Research in the Leighton group is focused on the development of new asymmetric synthetic methods and their application to the synthesis of complex natural and unnatural targets that are possessed of useful and important functionality.
In one major program we are developing a suite of methods for the synthesis of polyketide natural products with extraordinary bioactivity that are in many cases not available in quantity from natural sources, and applying those methods to develop highly step-economical and at the same time practical and scalable syntheses of the natural products. The combination of step-economy and scalability is a powerful one, and is enabling us to pursue some novel approaches to the development of these compounds as anti-cancer chemotherapeutic agents. One current focus is the synthesis and evaluation of analogs of the natural product targets that have been modified to carry a linking functionality, with no loss in activity or potency. This in turn is allowing us to evaluate the potential of these compounds to serve effectively as the drug component of antibody-drug conjugates and other selective delivery vehicles. Validated linker strategies for these natural products is also putting us in a position to carry out chemical biology and mechanism of action studies, as well as explore other more novel linked constructs wherein useful functionality is designed into the linker group.

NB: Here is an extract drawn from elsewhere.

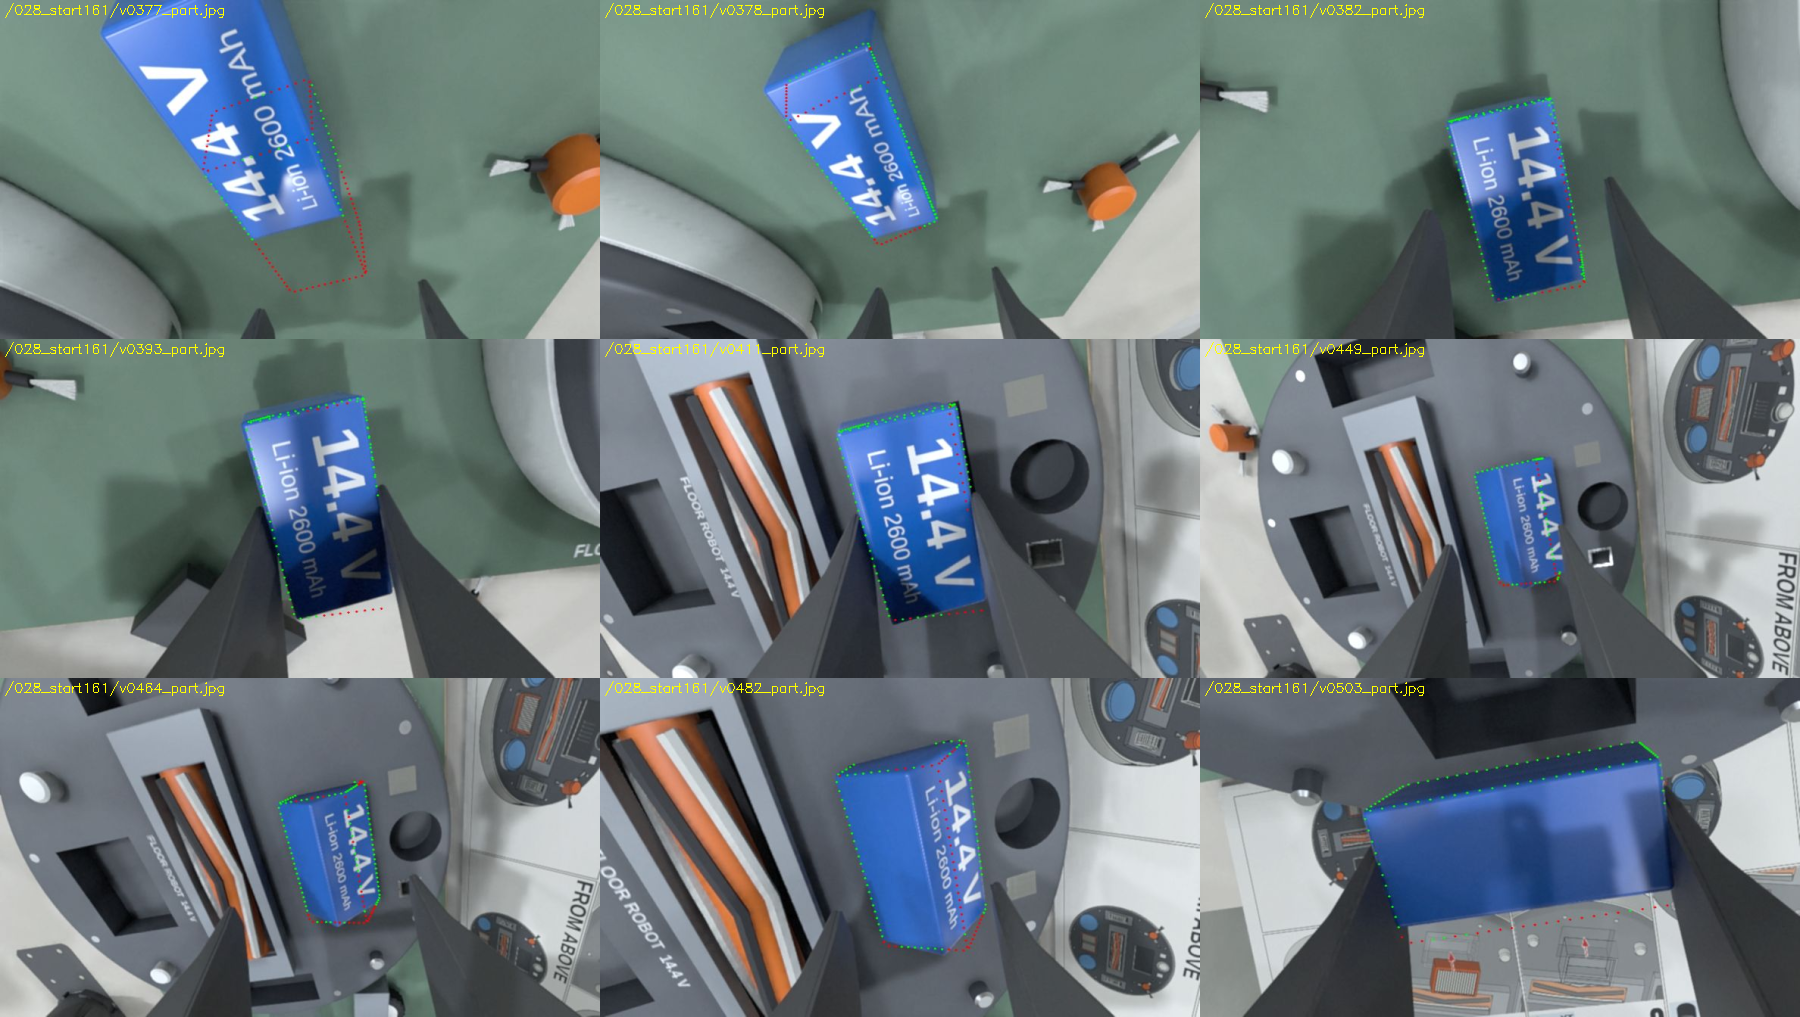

Our emphasis on the practicality and ready scalability of the synthetic methods we develop means that they often have applicability beyond the natural product syntheses for which they were developed. Our methods have in several cases been utilized by researchers in the pharmaceutical industry, and in one notable case, one of our allylsilane reagents has been used in the process scale (more than 120 kg to date) synthesis of a compound (veledimex) that is currently being evaluated in several different clinical trials. We continue to pursue the further development and commercialization of these reaction chemistries, reagents, and catalysts.
In another line of investigation in the group, we are, in collaboration with the Nuckolls and Venkataraman groups, exploring the impact of ring-strain on the electrical conductance properties (oligo)silanes in single molecule measurements using the scanning tunneling microscope break-junction (STM-BJ) technique.
Selected Recent Publications:
“Mechanism for Si–Si Bond Rupture in Single Molecule Junctions” Li, H.; Kim, N. T.; Su, T. A.; Steigerwald, M. L.; Nuckolls, C.; Darancet, P.; Leighton, J. L.; Venkataraman, L. J. Am. Chem. Soc. 2016, 138, 16159-16164.
“High-Conductance Pathways in Ring-Strained Disilanes by Way of Direct s-Si–Si to Au Coordination” Kim, N. T.; Li, H.; Venkataraman, L.; Leighton, J. L. J. Am. Chem. Soc. 2016, 138, 11505-11508.
“A ‘Methyl Extension’ Strategy for Polyketide Natural Product Linker Site Validation and its Application to the Microtubule-Stabilizing Agent Dictyostatin” Ho, S.; Sackett, D. L.; Leighton, J. L. J. Am. Chem. Soc. 2015, 137, 14047-14050.
“A Highly Step-Economical Synthesis of Dictyostatin” Ho, S.; Bucher, C.; Leighton, J. L. Angew. Chem. Int. Ed. 2013, 52, 6757-6761.
“A New and More Powerfully Activating Diamine for Practical and Scalable Enantioselective Aldehyde Crotylsilylation Reactions” Suen, L. M.; Steigerwald, M. L.; Leighton, J. L. Chem. Sci. 2013, 4, 2413-2417.
“Direct and Highly Regioselective and Enantioselective Allylation of b-Diketones” Chalifoux, W. A.; Reznik, S. K.; Leighton, J. L. Nature 2012, 487, 86-89.